Assuming its approval by a privy council led by the Johnson loyalist Mark Spencer, Thao’s agreement will shortly entitle her to deeper involvement in college life: “The Benefactor may, subject to the approval of the College, propose ‘Thao’ or other relatives [sic] name for buildings, facilities, scholarships or fellowships funded directly by the Donation or income derived from the Donation.” In return, Vietjet’s parent company, Sovico, promises to be net zero by 2050. The agreement notes: “The responsibility for creating and implementing the net zero plan remains exclusively with the Benefactor.”

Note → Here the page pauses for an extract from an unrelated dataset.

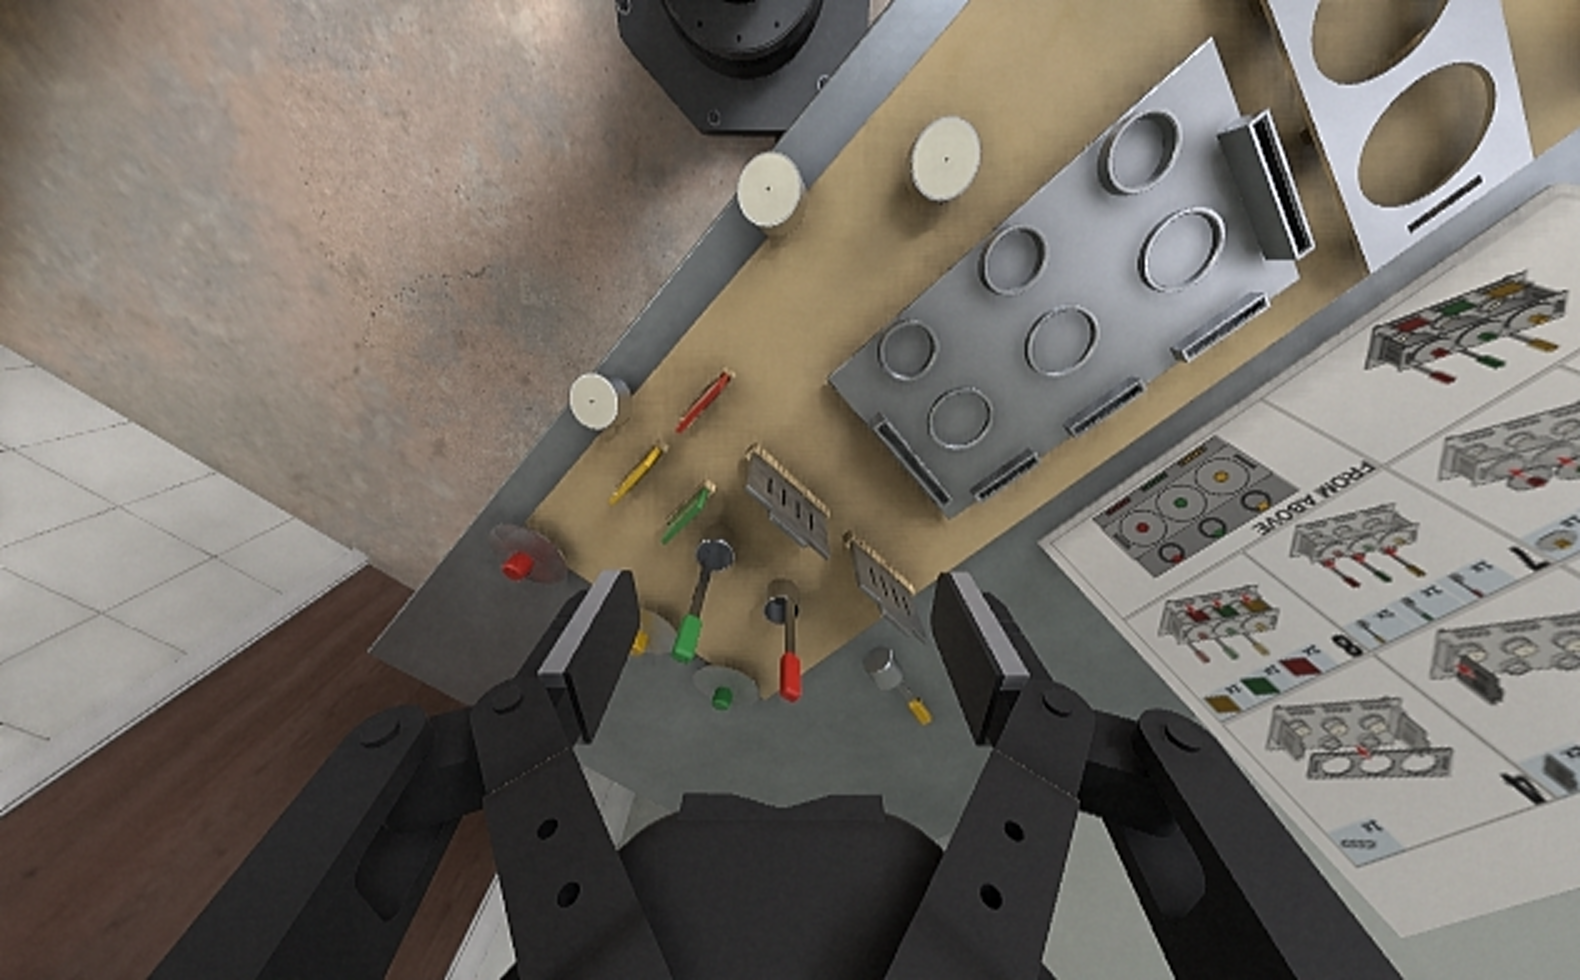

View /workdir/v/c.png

The involvement of Sovico, a company engaged in fossil fuel extraction, was, next to Vietjet’s bikinis and the purging of Linacre, the most prominent objection after the deal was announced at Cop26 in the presence of the Vietnamese prime minister, Pham Minh Chính. Linacre’s principal, Nick Leimu-Brown, responded that the benign impact on Sovico’s strategy “will be substantially greater than any impact we can have through our own net zero progress”. They’ll be able to fact-check that in 27 years.

On the Vietnamese side, there has been some surprise that Thao should prefer to immortalise herself within one of the world’s richest universities rather than invest in her own country. Nor is it clear why, since Thao studied and made her first fortune in the former USSR, she didn’t try to rename her alma mater, Moscow’s Plekhanov Russian University of Economics. After Cop26, Julian Lewis, chair of the intelligence and security committee, repeatedly raised parliamentary questions about the propriety of the deal, given Vietnam’s abysmal human rights record, receiving no adequate response.

To be fair to Linacre’s diligence, the deal was signed before Vietnam’s imprisonment of Nguy Thi Khanh, an internationally recognised environmental leader who would, in fact, make an excellent figurehead for any climate-aware organisation that tired of its old name. Three fellow campaigners have also been imprisoned in what appears to be the orchestrated harassment of activists whose goals Linacre still ostensibly shares.

Nor, of course, could Linacre have anticipated Russia’s invasion of Ukraine, a crime that might seem incidental to the college’s current ambitions were it not for Sovico’s “excellent relationships” with the Vietnamese government that abstained from condemning the invasion. Perhaps when Thao’s college representative, chair of a new advisory council (“to report to the Benefactor on the impact of the Donation”), is seen around the place, there will be a chance for Thao students to confirm that their Benefactor takes a more principled view.

Alternatively, there might be still time for Linacre to reconsider or scale down a deal that now stands out only for being so comprehensively wrong. Is its promised wealth and new graduate centre worth an eternity as Bikini Airlines College? Even Marlow’s Dr Faustus reconsidered – though, as many Linacre students will appreciate, too late.